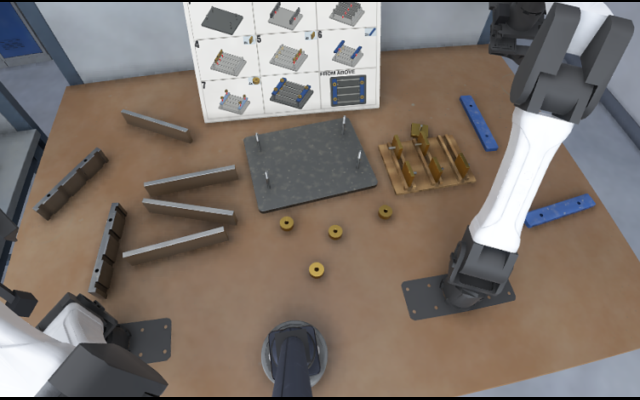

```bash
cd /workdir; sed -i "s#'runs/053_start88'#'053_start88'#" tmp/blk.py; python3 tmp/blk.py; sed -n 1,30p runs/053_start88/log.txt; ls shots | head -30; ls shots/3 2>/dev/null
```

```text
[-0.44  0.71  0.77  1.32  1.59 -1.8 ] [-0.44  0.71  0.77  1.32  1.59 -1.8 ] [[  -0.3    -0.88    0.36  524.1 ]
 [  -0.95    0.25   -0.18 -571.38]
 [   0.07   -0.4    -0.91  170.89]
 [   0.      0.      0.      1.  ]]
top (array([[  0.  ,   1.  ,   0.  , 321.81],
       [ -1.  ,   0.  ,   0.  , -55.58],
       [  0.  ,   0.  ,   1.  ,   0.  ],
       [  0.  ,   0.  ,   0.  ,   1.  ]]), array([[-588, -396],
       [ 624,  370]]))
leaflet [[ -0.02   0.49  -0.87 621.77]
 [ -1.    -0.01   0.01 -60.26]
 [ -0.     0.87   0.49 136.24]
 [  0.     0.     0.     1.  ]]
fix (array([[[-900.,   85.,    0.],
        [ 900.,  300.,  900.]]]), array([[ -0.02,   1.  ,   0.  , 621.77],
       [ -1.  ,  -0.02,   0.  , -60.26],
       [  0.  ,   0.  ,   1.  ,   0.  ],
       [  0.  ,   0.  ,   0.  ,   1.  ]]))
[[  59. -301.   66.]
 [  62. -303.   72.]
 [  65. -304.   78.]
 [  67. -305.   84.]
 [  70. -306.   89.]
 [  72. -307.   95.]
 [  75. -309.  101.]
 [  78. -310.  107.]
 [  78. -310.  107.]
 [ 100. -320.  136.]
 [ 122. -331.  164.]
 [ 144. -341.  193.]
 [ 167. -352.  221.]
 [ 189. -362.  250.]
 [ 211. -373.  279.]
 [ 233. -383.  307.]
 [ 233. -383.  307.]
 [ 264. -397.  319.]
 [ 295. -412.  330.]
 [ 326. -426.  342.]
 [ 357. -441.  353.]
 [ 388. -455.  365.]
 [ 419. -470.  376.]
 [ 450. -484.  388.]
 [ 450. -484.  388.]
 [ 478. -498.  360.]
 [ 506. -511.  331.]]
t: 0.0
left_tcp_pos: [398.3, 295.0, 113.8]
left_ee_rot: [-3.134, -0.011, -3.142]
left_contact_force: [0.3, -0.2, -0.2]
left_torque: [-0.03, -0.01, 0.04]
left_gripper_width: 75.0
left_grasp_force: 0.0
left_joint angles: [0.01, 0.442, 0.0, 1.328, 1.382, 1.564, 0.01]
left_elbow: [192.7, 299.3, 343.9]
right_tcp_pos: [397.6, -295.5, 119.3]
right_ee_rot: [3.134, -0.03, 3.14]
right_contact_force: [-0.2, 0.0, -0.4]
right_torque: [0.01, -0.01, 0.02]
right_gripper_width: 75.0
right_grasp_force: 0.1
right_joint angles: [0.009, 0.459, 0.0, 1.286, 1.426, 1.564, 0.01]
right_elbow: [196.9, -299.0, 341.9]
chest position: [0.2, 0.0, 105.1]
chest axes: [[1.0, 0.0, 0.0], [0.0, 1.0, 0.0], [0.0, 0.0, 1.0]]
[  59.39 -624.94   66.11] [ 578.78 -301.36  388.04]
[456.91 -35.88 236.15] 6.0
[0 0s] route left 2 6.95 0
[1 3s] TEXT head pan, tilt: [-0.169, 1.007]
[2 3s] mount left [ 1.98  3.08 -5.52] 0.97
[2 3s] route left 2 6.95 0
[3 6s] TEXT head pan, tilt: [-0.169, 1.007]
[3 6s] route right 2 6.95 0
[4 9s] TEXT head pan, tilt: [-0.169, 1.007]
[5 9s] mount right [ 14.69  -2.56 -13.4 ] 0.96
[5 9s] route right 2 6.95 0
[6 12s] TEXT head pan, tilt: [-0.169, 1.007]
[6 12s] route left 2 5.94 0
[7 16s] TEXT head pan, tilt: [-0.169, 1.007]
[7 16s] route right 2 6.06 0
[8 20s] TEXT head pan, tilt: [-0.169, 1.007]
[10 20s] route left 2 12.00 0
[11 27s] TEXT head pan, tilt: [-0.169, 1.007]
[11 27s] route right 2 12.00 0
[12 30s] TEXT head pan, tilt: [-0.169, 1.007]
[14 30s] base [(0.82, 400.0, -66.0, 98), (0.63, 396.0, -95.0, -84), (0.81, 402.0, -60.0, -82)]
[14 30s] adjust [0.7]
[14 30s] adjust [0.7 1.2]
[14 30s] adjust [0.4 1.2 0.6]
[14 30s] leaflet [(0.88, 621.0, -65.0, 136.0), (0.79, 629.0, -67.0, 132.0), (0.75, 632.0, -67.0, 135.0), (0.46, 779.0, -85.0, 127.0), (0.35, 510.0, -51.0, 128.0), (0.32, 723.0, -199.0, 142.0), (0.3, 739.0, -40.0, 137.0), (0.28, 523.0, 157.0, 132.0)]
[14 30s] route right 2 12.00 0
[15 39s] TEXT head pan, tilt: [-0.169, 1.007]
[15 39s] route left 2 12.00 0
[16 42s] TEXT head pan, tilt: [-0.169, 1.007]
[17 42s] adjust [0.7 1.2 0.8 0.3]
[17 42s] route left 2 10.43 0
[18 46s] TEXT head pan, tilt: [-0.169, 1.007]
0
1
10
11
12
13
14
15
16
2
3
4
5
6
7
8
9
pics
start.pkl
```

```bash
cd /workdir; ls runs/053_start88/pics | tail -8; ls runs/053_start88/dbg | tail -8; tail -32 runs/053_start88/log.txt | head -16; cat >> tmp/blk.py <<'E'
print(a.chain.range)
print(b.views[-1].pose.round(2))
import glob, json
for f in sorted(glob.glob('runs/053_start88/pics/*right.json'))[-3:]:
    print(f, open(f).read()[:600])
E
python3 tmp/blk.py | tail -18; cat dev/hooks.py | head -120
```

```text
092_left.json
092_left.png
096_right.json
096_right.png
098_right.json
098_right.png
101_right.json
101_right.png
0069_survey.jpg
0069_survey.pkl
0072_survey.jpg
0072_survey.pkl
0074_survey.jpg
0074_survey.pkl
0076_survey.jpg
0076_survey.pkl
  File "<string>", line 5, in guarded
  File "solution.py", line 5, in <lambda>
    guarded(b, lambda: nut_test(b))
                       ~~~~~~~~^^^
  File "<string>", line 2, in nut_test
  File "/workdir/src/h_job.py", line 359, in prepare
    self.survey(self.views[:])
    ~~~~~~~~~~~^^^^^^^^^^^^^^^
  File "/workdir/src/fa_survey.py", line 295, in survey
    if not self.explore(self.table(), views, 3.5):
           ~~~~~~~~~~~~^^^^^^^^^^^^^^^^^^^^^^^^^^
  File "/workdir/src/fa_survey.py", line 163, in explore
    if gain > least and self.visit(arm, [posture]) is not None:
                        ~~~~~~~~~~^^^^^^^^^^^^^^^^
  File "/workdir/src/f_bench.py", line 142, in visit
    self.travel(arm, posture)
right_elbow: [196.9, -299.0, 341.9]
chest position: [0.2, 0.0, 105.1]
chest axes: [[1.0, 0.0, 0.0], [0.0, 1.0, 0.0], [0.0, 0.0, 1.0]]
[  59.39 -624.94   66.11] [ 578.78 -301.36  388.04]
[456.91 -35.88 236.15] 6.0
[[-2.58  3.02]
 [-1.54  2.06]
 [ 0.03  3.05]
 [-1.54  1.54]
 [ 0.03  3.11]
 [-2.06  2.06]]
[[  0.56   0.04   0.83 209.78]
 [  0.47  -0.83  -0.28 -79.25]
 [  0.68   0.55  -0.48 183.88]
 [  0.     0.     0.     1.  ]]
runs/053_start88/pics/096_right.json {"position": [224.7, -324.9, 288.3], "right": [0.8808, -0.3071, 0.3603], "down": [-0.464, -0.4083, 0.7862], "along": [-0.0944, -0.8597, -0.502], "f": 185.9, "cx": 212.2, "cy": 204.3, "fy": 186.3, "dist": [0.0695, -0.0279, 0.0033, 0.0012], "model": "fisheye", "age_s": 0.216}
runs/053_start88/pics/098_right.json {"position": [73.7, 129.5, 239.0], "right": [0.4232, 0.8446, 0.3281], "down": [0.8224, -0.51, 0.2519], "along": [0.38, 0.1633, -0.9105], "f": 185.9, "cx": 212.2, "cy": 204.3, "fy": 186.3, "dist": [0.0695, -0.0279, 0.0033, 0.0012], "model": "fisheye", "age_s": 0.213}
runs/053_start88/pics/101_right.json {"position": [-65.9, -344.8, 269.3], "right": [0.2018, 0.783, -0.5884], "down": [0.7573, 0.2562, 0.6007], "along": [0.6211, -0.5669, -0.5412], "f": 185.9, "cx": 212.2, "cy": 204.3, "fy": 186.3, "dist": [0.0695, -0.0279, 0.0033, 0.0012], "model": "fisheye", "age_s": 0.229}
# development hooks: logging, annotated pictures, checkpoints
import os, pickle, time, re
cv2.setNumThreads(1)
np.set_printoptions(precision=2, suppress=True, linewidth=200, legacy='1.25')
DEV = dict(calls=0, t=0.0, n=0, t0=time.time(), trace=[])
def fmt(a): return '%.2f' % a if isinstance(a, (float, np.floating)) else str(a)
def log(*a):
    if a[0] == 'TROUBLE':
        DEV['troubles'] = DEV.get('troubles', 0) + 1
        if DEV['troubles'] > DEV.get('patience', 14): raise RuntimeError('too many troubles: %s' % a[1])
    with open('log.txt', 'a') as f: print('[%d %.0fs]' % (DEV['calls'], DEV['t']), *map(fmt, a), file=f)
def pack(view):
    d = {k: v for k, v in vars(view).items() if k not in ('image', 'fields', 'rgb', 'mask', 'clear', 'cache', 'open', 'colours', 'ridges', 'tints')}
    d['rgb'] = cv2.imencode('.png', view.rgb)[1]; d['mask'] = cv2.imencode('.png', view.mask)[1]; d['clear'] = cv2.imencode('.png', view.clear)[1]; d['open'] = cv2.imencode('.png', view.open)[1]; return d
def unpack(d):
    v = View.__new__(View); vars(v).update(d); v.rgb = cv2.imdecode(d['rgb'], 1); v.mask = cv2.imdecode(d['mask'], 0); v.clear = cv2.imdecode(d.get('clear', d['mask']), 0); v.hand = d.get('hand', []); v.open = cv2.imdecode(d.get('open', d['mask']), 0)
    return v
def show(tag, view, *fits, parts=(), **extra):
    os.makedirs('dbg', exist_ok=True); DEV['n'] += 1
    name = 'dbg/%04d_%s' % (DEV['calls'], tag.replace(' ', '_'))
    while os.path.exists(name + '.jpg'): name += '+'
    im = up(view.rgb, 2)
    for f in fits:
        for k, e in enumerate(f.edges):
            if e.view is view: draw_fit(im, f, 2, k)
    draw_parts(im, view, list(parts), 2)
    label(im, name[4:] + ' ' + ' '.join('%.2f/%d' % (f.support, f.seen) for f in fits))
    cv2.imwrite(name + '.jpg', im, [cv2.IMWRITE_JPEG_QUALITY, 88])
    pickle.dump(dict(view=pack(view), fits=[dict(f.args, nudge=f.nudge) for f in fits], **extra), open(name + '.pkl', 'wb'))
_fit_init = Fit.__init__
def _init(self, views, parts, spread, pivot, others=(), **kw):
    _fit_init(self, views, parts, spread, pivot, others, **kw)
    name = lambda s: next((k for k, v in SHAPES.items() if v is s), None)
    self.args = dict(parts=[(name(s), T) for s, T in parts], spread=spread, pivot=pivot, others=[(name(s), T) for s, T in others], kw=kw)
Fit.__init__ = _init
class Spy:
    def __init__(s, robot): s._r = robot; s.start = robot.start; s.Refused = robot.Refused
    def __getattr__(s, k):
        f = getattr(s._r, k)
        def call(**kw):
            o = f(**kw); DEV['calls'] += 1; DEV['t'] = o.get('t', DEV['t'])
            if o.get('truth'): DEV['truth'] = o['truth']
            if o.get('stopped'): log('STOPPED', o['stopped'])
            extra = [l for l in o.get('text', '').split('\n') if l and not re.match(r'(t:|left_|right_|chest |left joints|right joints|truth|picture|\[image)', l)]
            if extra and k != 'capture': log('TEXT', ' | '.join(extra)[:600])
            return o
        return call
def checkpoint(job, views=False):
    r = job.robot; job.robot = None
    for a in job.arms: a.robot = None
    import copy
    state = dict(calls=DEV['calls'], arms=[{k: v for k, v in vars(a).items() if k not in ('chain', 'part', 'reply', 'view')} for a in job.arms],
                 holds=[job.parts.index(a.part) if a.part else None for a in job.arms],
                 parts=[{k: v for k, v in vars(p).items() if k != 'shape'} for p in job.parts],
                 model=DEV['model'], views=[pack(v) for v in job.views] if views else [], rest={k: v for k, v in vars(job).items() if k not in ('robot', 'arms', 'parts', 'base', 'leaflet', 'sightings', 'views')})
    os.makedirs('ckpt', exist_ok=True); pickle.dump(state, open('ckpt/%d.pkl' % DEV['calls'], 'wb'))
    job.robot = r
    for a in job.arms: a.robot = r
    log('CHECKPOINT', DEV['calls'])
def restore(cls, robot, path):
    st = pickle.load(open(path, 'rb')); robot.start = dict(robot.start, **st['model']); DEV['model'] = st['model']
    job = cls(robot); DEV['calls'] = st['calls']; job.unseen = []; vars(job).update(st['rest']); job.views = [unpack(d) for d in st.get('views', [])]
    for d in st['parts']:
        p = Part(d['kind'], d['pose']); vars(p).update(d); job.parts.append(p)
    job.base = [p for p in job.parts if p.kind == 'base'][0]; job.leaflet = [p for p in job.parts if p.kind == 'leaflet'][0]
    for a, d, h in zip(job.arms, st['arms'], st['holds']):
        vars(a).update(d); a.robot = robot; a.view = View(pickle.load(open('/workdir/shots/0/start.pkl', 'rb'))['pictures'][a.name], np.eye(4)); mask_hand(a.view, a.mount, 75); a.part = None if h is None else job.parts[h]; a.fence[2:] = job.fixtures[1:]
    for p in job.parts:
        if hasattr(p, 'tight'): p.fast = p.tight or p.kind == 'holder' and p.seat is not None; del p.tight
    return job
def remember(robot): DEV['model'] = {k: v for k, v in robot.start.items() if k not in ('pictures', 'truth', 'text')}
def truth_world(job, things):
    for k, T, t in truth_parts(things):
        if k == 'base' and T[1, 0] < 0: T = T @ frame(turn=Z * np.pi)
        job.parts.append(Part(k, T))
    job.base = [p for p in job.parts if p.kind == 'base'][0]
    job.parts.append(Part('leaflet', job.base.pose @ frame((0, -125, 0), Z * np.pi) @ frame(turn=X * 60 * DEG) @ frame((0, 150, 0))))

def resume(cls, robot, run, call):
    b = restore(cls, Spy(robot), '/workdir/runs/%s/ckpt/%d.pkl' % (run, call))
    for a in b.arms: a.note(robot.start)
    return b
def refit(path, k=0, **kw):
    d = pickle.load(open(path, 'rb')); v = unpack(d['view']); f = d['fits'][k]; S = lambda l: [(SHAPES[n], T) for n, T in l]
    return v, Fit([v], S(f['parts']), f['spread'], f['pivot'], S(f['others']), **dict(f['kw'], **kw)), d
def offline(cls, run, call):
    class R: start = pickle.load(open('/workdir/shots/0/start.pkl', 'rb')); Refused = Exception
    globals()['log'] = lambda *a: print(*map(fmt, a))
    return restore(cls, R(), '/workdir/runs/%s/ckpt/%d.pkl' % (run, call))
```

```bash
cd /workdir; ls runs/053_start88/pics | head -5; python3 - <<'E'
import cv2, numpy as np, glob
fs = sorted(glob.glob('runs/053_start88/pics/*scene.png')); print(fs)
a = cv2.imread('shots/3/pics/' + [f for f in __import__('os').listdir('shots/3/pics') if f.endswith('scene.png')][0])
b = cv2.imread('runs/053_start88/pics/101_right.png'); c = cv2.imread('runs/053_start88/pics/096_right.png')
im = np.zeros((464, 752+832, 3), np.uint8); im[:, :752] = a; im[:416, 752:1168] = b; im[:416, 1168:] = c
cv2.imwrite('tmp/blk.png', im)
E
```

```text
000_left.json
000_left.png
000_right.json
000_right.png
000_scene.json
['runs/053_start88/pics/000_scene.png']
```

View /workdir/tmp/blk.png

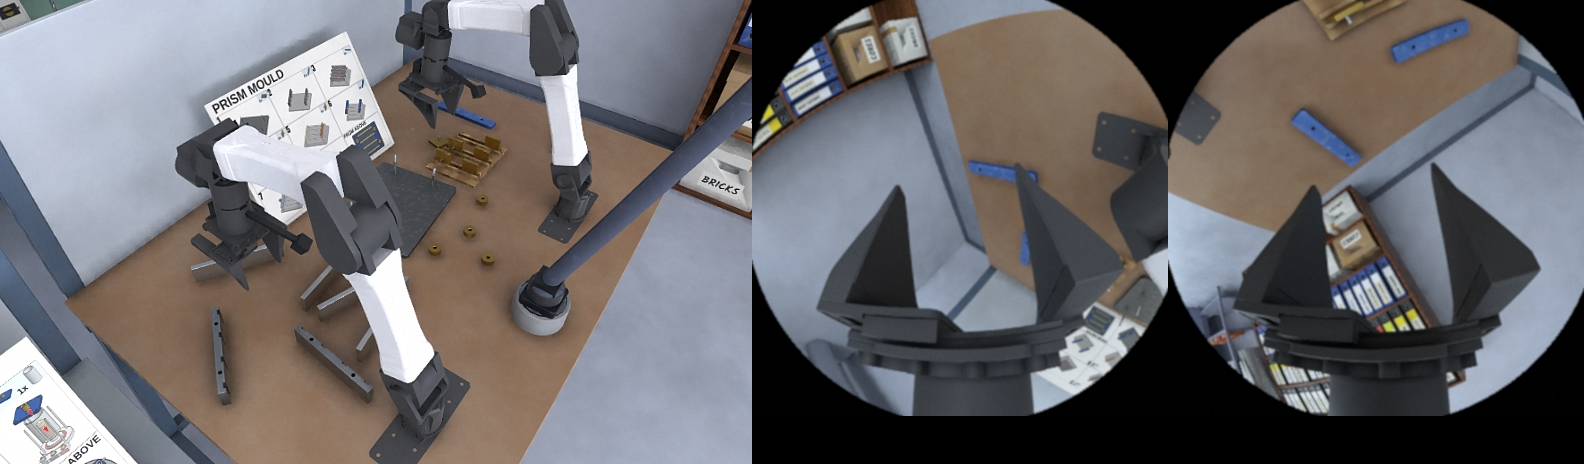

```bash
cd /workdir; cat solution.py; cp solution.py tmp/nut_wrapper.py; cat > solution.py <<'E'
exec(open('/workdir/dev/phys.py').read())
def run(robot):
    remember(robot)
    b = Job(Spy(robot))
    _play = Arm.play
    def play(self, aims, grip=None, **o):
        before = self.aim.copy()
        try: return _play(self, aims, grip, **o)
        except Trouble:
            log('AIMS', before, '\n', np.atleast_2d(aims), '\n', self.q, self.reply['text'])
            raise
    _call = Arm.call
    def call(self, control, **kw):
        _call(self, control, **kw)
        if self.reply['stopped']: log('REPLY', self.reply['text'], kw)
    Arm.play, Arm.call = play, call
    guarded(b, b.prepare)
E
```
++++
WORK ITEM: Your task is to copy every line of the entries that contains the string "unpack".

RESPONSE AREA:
def unpack(d):
    job = cls(robot); DEV['calls'] = st['calls']; job.unseen = []; vars(job).update(st['rest']); job.views = [unpack(d) for d in st.get('views', [])]
    d = pickle.load(open(path, 'rb')); v = unpack(d['view']); f = d['fits'][k]; S = lambda l: [(SHAPES[n], T) for n, T in l]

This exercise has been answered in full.